On 20 March 2025, Bauer announced it would end its regional Hits Radio breakfast show for the North East and replace it with a new national breakfast show for England and Wales on 9 June 2025. However the pair will then present a
new national breakfast show on DAB spin-off station Hits Radio 90s, and will be produced from Bauer's Newcastle studios.

On 10 June 2026, Bauer announced Steve & Karen's Breakfast Show would also broadcast on Hits Radio 00s, replacing Joel Ross' breakfast show.
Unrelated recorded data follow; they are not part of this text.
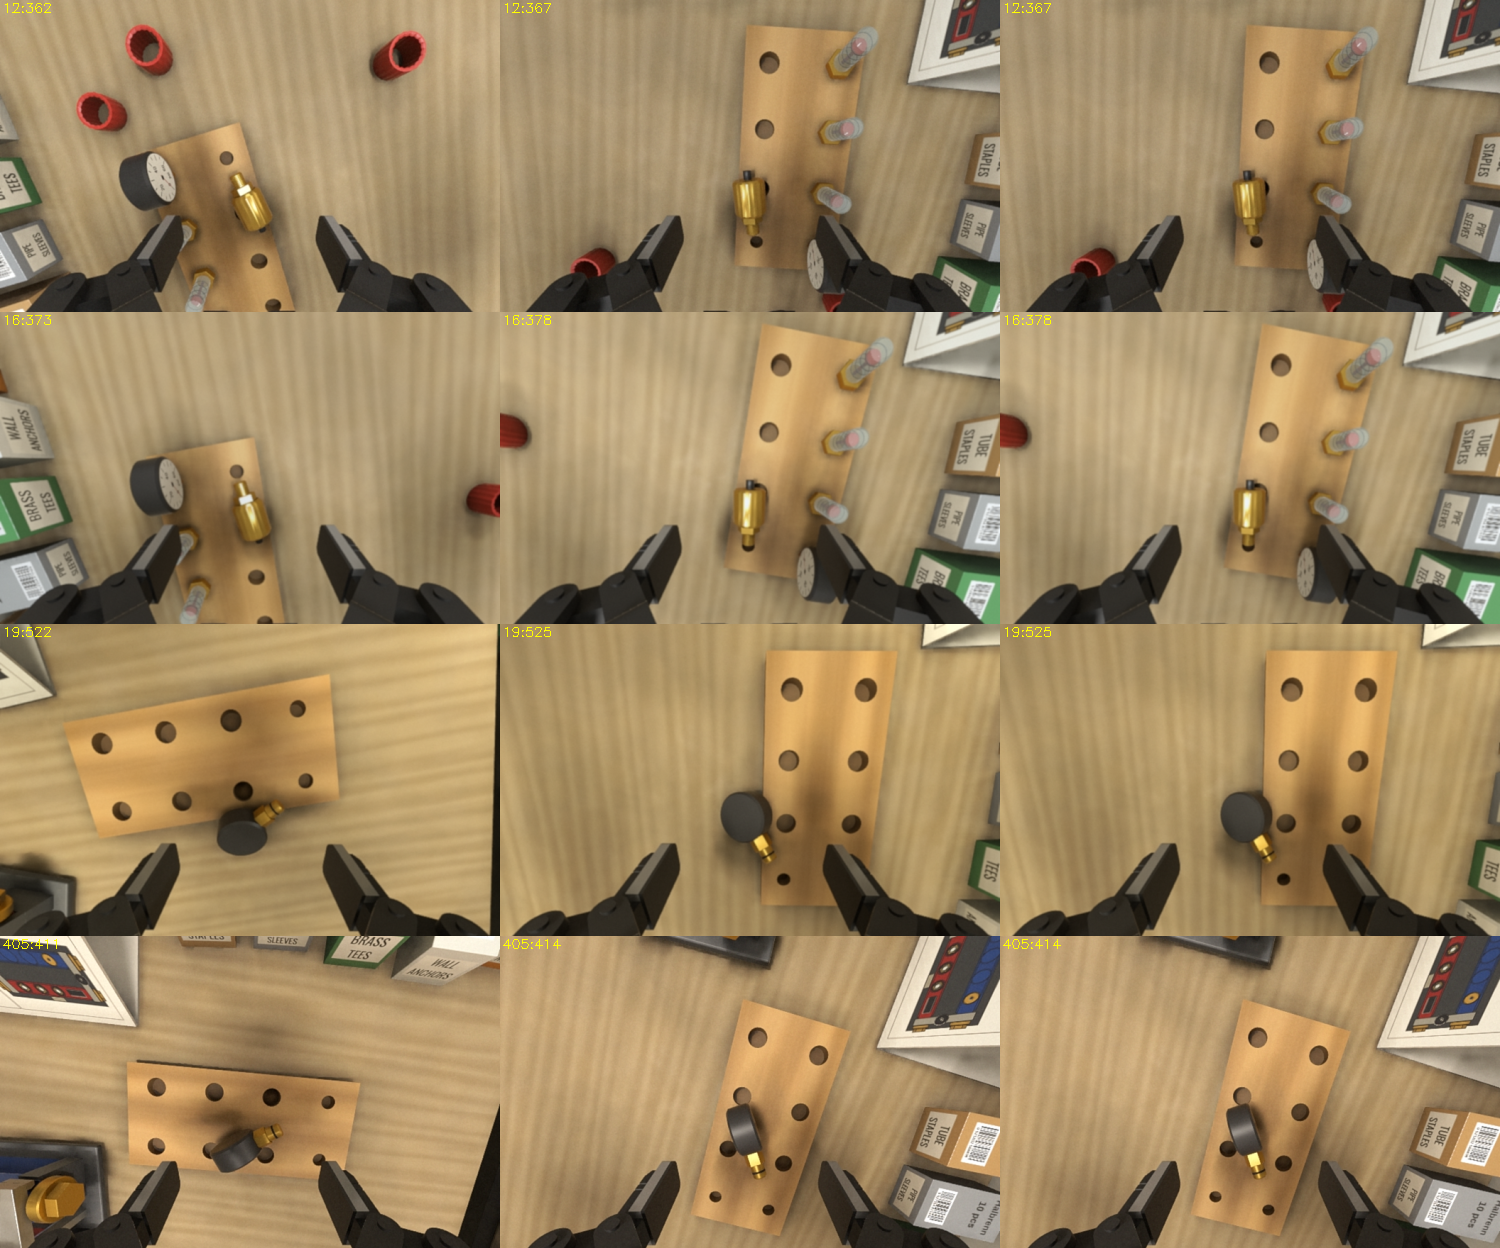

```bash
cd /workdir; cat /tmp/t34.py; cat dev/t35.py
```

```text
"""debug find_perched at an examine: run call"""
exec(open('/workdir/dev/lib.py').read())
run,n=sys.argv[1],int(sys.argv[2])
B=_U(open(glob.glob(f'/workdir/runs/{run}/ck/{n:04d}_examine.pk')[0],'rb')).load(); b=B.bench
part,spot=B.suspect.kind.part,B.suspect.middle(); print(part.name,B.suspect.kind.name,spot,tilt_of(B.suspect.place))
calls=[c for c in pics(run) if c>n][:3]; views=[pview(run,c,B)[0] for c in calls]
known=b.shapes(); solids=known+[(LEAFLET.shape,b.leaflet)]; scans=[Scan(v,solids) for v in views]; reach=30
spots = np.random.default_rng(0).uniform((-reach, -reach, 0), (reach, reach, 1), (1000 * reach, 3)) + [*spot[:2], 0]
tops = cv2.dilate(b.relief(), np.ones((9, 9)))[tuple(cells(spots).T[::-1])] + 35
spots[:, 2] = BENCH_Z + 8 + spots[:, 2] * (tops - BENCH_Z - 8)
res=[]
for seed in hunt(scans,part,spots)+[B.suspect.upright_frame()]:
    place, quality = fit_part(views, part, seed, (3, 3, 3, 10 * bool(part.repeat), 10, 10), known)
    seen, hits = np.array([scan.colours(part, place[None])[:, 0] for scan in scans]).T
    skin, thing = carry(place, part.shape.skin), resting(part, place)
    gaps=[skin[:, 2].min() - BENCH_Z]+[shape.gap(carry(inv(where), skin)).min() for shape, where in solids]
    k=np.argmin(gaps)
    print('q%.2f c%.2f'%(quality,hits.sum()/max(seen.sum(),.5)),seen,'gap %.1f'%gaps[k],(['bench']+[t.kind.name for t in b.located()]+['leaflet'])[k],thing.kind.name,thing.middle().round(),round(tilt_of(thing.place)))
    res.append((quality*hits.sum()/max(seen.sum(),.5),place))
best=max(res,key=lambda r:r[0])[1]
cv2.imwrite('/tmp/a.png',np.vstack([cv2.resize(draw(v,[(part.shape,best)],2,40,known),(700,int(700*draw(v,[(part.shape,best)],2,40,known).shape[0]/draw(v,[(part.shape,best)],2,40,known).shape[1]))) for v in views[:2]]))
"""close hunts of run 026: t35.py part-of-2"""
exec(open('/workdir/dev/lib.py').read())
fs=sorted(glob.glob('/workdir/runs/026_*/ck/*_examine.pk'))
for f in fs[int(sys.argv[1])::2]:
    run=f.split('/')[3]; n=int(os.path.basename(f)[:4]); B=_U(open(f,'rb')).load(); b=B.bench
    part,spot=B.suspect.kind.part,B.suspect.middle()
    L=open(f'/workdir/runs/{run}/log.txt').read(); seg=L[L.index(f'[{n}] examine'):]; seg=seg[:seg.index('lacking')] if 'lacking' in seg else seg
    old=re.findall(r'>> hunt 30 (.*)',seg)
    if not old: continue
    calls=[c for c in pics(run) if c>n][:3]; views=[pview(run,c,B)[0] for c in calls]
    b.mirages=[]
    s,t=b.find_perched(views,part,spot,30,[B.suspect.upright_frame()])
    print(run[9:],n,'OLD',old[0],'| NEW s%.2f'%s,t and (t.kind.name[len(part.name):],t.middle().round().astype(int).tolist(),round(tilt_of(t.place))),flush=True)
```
The music played during the show will remain specific to each station's decade.

==Awards and nominations==

===Arqiva Commercial Radio Awards===

| Year | Award | Entry | Result |
|---|---|---|---|
| 2013 | Breakfast Show of the Year (under 2 Million TSA) | Steve & Karen's Breakfast Show | Gold |
| 2013 | Presenter of the Year (under 2 Million TSA) | Steve Furnell & Karen Oxley | Gold |
| 2014 | Presenter of the Year (under 2 Million TSA) | Steve Furnell & Karen Oxley | Gold |
| 2015 | Presenter of the Year (under 2 Million TSA) | Steve Furnell & Karen Oxley | Silver |

===Sony Radio Academy Awards===

| Year | Award | Entry | Result |
|---|---|---|---|
| 2013 | Breakfast Show of the Year (under 10 million) | Steve & Karen's Breakfast Show | Silver |

==Features==

===Current features===
The show currently uses the following features in its broadcasts:
- First Bit Last Bit - Listeners get the first bit and last bit of a song, film, tv show, advert or something else; and have to figure out what it is.
- Whose Mug Is It? - Steve or Karen have to use three words to describe anything famous dead or alive such as a celebrity, TV character, movie star, singer, historical figure, cartoon character or something else; without naming the picture from an envelope and have to figure out what it is and the caller has to name the correct picture of someone famous once they listened to the three words, winning a Steve and Karen Breakfast Show Mug.
- The Wonky Minute - Listeners come on and have to answer 10 questions correctly in one minute to win £1,000.
- Smashed Bits - Listeners get to listen two different pieces of audio smashed together and then they have to figure out the correct answers of their own.
- Charva Choons - Every Friday, at 9:30am, listeners choose their favourite Charva Choon, a song typically heard in the club scene in the 90s and 00s.

===Previous features===
- Hummer Bummer - Steve or Karen hum a song and a caller must answer correctly.
- Missing Link - Karen gives a caller two things for them to guess the link.
- Morning Glory - Answer a question correctly and win the 'Morning Glory'.
- Tombola of Doom - Two contestants compete in answering some random questions in a certain amount of time. The player with the most points wins an 'I took on the Tombola of Doom and won' t-shirt.
- Baby Jukebox Generator - A song from the year a caller's child was conceived is played.
- Birthday Bangers - Call in if it’s your birthday for a treat and to choose a song from either Steve or Karen’s selections.